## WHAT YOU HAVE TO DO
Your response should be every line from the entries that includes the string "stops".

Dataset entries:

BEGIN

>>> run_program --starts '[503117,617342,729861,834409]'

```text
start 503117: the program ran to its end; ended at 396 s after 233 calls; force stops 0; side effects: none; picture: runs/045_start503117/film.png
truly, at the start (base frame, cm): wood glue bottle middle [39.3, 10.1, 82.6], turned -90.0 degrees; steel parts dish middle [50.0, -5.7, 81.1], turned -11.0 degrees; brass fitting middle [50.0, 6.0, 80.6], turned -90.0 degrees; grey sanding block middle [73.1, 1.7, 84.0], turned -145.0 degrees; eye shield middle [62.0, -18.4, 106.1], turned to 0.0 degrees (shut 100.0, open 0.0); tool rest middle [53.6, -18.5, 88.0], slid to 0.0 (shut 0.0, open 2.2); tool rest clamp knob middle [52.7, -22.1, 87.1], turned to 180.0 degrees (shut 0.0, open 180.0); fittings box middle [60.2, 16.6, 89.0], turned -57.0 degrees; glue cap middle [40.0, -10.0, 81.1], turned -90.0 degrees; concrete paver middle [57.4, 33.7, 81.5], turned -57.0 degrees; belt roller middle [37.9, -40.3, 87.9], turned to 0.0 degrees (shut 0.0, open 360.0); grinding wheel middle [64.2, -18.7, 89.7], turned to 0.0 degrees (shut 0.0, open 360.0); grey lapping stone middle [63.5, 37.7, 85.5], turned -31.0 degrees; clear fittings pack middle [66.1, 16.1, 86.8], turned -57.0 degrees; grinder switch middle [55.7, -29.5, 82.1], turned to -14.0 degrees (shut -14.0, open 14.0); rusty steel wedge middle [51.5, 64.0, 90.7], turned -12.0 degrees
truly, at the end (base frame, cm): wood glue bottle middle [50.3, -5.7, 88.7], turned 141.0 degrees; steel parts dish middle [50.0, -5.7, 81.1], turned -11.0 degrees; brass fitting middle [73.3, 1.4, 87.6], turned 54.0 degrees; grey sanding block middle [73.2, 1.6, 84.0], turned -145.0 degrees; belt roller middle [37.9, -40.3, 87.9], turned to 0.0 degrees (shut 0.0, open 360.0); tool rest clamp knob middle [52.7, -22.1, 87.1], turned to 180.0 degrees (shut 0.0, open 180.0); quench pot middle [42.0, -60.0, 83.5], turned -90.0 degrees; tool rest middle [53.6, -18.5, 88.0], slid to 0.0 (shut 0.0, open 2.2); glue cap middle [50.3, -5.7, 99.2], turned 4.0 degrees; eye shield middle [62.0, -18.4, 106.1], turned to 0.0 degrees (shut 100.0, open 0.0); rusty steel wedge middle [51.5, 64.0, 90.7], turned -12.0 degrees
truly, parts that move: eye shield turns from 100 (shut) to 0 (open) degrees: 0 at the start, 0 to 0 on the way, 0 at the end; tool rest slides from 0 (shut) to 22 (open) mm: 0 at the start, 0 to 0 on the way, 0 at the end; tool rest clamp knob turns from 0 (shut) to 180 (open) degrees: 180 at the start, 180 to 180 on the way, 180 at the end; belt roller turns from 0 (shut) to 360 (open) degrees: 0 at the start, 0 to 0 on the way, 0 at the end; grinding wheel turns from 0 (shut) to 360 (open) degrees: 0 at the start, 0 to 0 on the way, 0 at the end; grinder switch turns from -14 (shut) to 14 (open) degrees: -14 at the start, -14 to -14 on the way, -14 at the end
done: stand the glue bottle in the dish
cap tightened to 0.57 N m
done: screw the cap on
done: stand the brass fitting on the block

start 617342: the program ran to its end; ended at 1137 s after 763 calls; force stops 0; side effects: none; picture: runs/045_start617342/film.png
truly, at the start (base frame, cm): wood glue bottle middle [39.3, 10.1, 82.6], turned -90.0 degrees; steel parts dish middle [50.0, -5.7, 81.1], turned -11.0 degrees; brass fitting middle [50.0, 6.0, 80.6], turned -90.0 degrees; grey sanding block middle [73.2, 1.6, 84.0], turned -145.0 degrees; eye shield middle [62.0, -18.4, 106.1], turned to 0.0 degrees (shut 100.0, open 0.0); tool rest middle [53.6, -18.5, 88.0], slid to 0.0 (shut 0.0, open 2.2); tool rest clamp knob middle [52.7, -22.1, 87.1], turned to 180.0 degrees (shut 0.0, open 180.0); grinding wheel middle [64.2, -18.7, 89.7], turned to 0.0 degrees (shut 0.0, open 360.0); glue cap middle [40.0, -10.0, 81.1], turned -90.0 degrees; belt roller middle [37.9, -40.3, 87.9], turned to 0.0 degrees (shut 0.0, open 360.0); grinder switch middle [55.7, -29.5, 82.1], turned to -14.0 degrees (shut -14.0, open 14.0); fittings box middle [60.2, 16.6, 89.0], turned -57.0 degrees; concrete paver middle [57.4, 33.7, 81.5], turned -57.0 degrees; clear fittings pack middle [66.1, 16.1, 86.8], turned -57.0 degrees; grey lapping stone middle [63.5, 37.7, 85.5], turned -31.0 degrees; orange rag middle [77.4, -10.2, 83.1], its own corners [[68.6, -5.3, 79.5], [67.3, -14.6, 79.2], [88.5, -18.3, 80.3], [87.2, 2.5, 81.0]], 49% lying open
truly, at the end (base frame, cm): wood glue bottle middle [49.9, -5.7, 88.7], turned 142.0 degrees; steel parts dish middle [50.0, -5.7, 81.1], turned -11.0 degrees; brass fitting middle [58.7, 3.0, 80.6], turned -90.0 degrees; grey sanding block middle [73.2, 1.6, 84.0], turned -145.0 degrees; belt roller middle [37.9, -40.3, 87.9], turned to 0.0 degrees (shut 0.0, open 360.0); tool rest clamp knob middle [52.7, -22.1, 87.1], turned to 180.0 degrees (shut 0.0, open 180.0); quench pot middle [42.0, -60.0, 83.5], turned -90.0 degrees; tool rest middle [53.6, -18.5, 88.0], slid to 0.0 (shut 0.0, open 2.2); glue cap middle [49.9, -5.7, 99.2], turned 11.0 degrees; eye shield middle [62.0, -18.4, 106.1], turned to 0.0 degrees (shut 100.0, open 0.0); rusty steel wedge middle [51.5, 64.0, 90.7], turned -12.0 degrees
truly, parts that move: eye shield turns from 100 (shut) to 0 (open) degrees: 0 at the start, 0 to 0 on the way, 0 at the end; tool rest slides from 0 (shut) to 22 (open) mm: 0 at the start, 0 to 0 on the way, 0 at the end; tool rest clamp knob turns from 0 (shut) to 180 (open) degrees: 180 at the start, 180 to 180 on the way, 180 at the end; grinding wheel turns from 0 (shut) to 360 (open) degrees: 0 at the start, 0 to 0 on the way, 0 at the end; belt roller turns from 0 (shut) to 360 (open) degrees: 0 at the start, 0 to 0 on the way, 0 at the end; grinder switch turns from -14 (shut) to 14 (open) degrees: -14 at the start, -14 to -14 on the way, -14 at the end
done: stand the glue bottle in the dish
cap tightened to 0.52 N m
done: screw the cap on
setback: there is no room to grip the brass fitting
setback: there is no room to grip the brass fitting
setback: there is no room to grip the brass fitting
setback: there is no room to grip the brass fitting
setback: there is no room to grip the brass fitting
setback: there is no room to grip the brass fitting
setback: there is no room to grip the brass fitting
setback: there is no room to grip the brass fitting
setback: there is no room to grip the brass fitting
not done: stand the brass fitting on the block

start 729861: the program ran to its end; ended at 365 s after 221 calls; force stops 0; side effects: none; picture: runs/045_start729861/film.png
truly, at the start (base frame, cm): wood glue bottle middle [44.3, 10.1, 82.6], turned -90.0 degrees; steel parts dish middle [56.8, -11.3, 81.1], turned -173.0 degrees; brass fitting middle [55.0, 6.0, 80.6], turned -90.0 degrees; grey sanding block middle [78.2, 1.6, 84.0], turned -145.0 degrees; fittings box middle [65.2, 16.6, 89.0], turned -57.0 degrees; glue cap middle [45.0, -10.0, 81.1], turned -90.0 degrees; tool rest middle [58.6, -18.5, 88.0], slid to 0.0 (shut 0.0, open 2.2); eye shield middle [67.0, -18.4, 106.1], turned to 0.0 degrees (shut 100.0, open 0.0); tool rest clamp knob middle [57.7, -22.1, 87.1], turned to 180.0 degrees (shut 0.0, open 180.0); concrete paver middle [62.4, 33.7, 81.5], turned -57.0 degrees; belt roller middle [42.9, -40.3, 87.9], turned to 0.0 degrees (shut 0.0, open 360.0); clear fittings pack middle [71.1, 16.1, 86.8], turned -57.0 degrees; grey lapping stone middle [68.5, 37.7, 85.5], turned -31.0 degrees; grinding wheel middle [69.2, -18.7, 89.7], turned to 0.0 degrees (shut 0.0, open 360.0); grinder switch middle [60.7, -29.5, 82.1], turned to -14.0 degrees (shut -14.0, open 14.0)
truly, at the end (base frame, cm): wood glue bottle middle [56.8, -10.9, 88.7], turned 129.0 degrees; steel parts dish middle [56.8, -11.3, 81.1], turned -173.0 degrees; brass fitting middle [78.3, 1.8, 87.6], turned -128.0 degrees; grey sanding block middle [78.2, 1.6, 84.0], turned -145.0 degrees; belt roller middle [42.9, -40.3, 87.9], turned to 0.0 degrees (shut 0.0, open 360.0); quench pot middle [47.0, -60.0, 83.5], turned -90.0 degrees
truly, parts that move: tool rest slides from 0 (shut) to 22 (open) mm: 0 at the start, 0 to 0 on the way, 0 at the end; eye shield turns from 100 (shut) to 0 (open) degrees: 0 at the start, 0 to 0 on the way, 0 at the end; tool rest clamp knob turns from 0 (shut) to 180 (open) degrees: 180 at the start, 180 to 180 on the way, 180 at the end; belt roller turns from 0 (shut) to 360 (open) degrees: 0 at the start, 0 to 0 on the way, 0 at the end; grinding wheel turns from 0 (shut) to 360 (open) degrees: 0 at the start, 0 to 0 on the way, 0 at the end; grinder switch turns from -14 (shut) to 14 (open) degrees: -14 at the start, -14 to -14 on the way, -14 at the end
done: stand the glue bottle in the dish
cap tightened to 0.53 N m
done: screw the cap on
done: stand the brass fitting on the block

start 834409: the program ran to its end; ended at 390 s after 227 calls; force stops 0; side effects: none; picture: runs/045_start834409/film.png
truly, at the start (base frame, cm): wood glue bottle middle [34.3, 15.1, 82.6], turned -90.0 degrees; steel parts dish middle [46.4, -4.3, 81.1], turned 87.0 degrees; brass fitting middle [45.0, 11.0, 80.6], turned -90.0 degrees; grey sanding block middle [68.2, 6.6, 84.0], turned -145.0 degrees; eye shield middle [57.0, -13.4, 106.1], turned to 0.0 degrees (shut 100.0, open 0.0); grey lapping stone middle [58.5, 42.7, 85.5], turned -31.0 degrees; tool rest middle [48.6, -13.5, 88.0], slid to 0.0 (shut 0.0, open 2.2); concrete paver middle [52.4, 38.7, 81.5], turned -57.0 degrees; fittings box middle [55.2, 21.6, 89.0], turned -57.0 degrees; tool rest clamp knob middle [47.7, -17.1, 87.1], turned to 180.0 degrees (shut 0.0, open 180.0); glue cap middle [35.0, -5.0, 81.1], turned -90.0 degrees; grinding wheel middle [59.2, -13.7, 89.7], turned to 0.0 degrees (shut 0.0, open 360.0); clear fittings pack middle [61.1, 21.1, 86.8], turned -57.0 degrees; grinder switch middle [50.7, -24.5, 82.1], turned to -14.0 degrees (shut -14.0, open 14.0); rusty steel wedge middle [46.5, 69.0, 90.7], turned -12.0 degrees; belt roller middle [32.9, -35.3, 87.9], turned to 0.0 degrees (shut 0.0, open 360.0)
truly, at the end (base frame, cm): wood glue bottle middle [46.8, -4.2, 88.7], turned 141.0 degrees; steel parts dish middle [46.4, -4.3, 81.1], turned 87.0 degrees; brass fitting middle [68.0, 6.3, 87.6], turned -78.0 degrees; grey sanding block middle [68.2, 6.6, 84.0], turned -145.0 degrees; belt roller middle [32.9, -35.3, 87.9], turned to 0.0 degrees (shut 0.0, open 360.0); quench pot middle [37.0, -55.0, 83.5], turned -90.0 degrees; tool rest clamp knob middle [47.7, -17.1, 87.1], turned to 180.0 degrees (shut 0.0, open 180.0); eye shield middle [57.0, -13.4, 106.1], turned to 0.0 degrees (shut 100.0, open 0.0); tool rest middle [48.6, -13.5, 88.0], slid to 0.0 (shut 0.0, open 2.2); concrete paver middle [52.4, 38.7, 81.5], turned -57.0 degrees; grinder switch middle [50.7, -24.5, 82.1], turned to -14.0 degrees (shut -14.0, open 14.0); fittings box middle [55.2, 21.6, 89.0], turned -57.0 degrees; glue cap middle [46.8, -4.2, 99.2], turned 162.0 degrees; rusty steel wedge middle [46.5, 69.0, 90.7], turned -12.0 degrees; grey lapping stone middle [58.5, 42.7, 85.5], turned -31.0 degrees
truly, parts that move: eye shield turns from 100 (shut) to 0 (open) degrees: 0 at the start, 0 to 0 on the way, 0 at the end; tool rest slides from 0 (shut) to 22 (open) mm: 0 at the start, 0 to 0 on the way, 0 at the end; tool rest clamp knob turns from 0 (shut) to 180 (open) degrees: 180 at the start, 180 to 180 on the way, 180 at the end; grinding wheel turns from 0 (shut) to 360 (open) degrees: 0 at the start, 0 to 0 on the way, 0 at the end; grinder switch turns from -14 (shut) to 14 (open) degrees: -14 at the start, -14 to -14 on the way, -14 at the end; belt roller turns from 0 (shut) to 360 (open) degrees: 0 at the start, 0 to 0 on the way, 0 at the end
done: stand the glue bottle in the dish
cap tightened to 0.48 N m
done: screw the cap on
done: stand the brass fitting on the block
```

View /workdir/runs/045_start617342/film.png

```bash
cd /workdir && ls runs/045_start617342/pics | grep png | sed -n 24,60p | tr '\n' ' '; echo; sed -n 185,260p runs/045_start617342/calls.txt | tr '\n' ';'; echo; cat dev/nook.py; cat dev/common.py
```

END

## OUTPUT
start 503117: the program ran to its end; ended at 396 s after 233 calls; force stops 0; side effects: none; picture: runs/045_start503117/film.png
start 617342: the program ran to its end; ended at 1137 s after 763 calls; force stops 0; side effects: none; picture: runs/045_start617342/film.png
start 729861: the program ran to its end; ended at 365 s after 221 calls; force stops 0; side effects: none; picture: runs/045_start729861/film.png
start 834409: the program ran to its end; ended at 390 s after 227 calls; force stops 0; side effects: none; picture: runs/045_start834409/film.png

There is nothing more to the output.